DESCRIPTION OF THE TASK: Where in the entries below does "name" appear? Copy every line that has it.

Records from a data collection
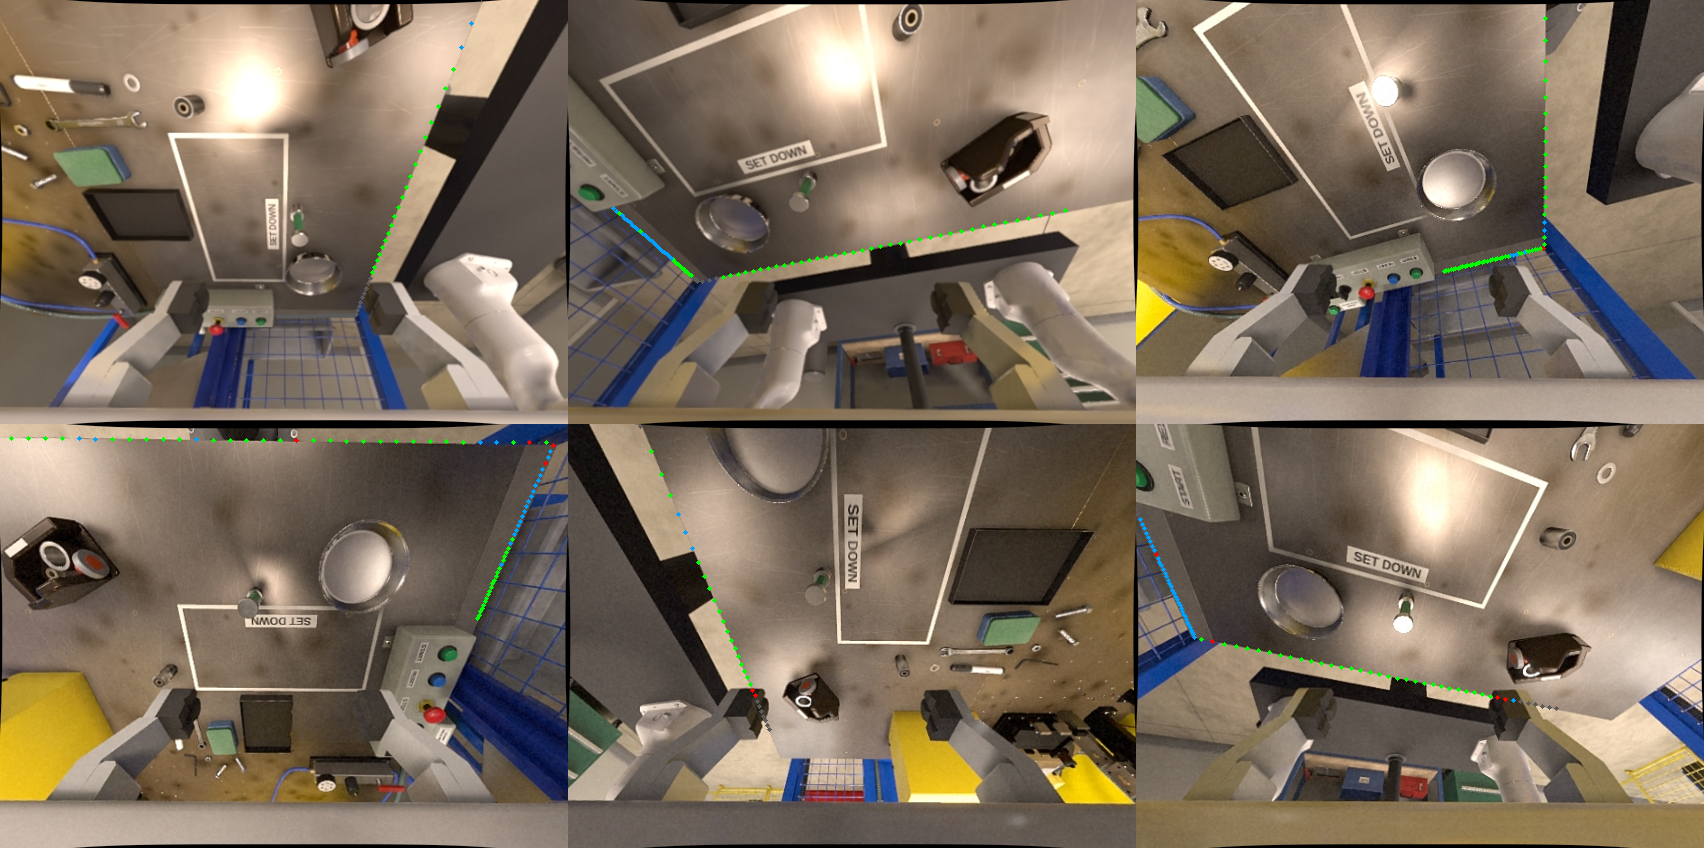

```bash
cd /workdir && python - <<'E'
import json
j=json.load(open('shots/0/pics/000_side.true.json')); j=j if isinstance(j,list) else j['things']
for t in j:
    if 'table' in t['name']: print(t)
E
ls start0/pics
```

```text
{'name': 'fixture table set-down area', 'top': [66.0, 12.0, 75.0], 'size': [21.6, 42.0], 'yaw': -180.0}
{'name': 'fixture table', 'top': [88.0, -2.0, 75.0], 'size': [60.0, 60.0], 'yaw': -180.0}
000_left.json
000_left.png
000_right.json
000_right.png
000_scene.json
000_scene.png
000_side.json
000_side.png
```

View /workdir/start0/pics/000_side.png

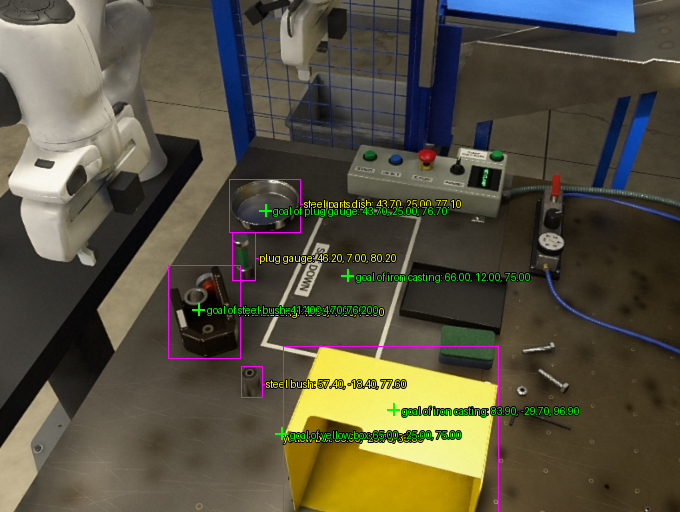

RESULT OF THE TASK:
    if 'table' in t['name']: print(t)
{'name': 'fixture table set-down area', 'top': [66.0, 12.0, 75.0], 'size': [21.6, 42.0], 'yaw': -180.0}
{'name': 'fixture table', 'top': [88.0, -2.0, 75.0], 'size': [60.0, 60.0], 'yaw': -180.0}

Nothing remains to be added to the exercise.